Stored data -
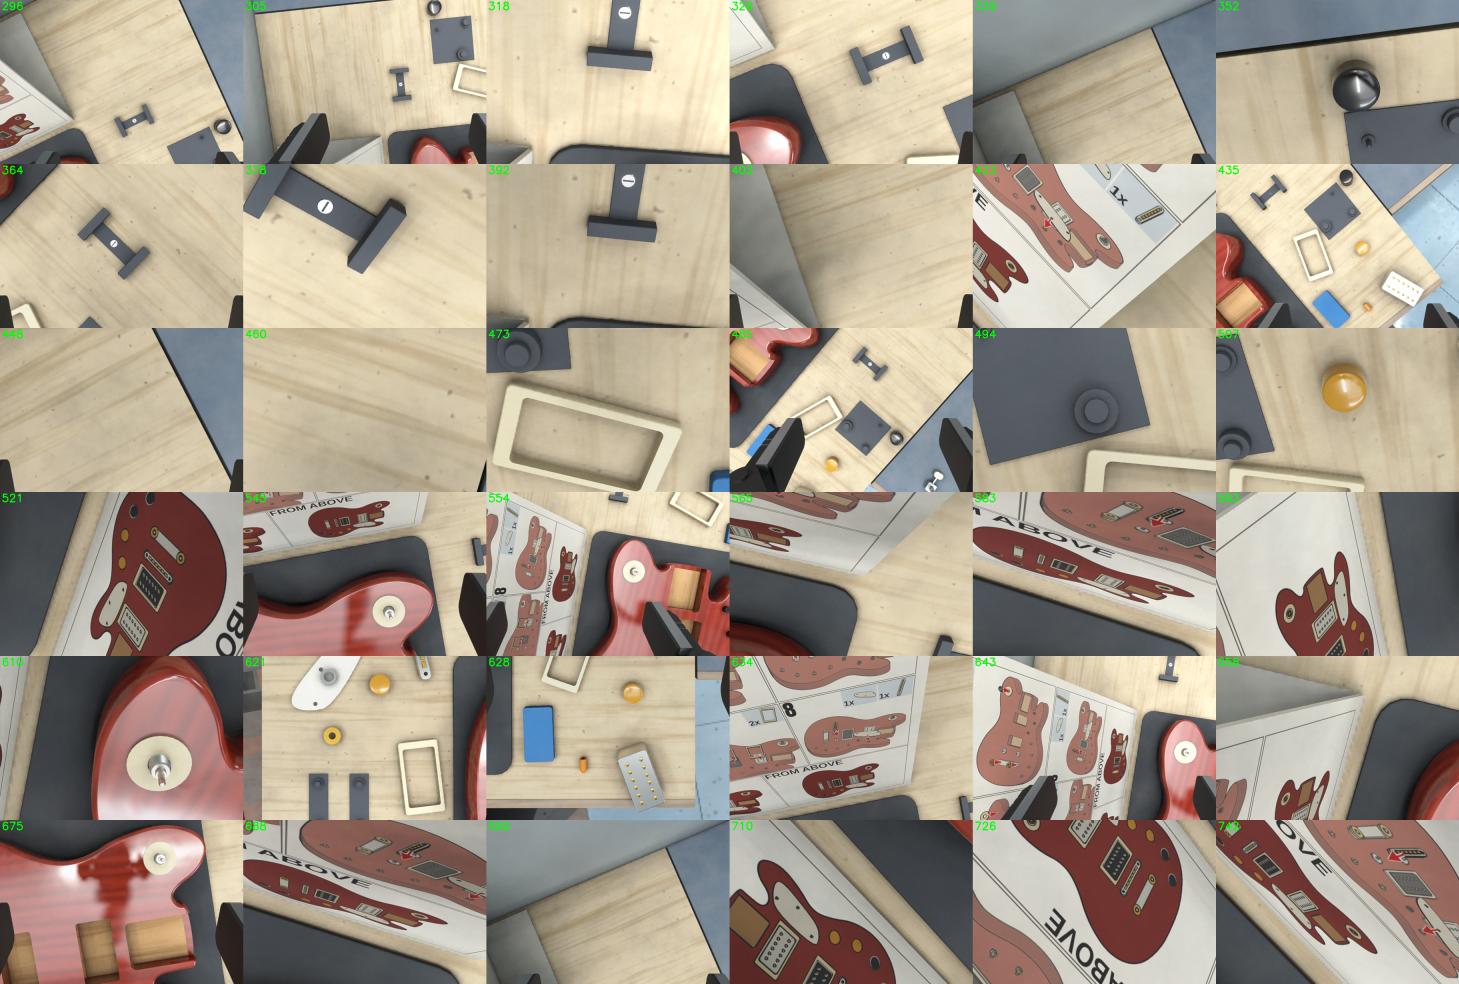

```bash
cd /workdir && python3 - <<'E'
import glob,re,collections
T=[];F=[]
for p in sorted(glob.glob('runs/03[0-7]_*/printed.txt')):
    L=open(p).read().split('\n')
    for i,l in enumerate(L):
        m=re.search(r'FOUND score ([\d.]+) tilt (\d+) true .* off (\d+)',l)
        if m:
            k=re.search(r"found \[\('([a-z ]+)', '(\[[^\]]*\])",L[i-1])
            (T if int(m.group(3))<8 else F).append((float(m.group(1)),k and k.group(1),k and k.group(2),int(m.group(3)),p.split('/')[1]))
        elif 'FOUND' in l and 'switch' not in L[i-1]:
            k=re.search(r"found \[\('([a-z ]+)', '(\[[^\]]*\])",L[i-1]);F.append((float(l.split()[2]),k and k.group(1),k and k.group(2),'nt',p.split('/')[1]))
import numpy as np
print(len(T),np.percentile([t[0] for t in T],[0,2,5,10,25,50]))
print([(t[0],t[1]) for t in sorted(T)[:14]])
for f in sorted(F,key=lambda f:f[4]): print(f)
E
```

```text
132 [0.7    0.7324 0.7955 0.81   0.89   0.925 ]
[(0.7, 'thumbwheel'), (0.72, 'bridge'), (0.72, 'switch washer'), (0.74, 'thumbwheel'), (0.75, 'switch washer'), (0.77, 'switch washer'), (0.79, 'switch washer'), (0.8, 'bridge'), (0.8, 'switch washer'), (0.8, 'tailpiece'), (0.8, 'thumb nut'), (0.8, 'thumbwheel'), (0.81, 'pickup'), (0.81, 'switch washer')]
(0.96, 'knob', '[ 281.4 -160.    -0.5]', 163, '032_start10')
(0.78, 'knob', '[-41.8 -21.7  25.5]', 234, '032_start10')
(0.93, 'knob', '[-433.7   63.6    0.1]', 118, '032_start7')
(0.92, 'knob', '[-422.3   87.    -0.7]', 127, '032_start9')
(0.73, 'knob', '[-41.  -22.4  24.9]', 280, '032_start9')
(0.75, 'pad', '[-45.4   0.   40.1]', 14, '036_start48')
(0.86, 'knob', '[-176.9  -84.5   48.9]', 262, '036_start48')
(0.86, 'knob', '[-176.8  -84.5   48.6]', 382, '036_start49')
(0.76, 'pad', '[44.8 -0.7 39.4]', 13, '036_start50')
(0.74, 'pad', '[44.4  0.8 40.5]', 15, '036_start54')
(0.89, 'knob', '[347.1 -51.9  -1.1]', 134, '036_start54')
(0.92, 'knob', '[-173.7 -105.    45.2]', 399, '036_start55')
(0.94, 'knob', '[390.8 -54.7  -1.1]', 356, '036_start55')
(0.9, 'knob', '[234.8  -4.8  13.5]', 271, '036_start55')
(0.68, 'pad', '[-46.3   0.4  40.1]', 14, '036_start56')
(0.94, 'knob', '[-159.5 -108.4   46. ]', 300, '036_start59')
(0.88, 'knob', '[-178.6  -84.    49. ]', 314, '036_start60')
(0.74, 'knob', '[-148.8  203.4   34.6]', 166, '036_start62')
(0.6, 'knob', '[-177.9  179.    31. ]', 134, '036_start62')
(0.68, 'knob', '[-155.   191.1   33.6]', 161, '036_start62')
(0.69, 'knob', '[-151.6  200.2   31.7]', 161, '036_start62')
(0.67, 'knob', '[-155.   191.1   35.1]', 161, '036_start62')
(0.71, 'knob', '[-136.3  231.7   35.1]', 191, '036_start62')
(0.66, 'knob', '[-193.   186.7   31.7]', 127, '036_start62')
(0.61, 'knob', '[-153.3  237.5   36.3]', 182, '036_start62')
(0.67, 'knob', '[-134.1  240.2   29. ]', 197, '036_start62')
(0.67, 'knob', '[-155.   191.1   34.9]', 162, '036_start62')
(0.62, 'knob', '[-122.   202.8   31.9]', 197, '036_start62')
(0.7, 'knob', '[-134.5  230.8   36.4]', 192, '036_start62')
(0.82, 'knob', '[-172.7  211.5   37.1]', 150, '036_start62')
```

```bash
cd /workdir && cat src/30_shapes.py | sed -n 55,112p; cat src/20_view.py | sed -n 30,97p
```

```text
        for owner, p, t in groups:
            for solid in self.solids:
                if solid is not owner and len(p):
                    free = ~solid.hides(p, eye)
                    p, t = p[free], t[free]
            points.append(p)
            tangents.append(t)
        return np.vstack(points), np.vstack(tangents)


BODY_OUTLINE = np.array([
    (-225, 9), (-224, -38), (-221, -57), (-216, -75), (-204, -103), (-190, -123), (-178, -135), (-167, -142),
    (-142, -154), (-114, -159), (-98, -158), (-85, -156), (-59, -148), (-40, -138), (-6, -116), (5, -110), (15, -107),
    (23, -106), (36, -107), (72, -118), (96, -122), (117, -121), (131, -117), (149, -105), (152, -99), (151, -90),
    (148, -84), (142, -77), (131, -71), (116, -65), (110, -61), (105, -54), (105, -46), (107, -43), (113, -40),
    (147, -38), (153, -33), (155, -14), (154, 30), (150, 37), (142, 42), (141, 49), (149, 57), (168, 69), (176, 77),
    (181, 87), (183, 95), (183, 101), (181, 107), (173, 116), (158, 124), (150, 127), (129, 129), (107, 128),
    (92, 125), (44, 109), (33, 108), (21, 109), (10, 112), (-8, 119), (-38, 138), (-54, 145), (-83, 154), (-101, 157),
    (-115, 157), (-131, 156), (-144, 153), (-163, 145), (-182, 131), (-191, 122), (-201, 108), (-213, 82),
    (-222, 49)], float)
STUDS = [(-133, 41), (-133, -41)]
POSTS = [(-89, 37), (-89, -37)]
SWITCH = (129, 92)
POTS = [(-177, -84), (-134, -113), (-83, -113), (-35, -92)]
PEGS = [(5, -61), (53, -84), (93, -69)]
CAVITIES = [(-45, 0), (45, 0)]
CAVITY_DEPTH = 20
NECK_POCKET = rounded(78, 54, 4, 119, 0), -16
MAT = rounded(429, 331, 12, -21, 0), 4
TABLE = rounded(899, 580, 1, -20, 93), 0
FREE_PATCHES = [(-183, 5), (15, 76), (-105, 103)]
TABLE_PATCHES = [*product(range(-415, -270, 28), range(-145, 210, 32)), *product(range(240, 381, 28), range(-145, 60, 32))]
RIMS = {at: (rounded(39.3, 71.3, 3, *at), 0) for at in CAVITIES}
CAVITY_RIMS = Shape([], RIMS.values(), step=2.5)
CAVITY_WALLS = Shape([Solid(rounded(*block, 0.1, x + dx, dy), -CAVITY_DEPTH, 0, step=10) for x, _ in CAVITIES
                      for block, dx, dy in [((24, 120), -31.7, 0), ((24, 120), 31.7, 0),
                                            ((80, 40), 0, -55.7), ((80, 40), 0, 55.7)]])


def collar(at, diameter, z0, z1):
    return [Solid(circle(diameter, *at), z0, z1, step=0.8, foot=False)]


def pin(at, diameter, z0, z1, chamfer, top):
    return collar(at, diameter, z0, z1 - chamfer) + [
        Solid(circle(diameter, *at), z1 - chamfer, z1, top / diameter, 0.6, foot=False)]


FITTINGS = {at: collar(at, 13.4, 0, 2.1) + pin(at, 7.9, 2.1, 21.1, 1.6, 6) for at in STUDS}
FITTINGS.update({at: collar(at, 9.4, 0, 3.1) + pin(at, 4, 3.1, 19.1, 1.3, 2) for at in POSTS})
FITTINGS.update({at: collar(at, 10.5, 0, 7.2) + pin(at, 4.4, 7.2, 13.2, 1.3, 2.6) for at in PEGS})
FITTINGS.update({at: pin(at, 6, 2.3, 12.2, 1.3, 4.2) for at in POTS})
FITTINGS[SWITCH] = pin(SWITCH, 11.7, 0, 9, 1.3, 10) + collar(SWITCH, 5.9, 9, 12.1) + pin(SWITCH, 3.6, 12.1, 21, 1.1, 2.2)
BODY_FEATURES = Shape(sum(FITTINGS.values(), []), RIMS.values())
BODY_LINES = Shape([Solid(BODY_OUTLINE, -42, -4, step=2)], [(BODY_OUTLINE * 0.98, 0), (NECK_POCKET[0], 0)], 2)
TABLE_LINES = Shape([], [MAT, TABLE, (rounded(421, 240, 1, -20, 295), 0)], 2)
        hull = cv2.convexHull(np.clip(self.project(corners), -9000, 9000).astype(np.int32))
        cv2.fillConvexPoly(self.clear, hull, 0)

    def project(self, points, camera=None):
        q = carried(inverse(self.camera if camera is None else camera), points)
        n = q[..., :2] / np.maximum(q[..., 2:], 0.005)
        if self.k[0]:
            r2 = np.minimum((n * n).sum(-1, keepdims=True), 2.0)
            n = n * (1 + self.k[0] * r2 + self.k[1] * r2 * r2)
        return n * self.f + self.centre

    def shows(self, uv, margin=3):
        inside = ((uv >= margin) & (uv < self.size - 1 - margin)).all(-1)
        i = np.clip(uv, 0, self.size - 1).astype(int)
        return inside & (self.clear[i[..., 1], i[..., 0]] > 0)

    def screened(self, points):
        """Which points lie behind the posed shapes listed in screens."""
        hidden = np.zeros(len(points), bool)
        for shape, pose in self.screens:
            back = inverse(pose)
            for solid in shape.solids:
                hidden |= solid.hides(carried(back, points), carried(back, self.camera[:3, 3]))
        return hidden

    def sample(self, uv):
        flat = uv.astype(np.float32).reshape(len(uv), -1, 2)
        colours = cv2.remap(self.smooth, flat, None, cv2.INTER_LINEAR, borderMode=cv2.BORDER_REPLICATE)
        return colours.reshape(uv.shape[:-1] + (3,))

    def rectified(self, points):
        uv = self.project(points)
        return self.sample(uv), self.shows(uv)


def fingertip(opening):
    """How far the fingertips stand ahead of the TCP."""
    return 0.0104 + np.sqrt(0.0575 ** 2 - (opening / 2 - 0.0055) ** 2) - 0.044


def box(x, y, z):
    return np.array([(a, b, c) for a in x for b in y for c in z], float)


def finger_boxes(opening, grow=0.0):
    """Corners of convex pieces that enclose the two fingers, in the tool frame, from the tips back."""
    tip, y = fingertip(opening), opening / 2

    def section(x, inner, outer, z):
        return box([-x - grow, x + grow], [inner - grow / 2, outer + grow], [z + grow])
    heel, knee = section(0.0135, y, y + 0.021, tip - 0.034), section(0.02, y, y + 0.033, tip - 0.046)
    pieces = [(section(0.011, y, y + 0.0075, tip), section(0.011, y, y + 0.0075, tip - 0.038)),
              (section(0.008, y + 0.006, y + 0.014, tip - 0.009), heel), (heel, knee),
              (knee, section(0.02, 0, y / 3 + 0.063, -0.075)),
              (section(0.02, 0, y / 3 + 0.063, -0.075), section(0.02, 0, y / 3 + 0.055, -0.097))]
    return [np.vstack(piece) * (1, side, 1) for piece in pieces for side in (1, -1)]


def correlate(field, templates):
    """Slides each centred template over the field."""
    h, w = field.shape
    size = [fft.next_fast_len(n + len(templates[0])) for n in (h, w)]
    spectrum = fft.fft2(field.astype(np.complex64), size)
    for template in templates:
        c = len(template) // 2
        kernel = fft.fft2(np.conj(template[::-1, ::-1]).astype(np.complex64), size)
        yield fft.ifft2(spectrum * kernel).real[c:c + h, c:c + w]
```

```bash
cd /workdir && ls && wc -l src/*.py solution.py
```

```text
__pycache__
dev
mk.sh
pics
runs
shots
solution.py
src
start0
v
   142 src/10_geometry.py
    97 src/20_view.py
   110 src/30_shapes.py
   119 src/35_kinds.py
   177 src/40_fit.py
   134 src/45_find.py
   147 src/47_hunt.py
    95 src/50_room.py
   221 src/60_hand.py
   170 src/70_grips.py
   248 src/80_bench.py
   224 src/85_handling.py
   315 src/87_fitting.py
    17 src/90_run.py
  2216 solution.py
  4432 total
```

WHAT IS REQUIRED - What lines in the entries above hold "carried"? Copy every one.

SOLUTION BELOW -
        q = carried(inverse(self.camera if camera is None else camera), points)
                hidden |= solid.hides(carried(back, points), carried(back, self.camera[:3, 3]))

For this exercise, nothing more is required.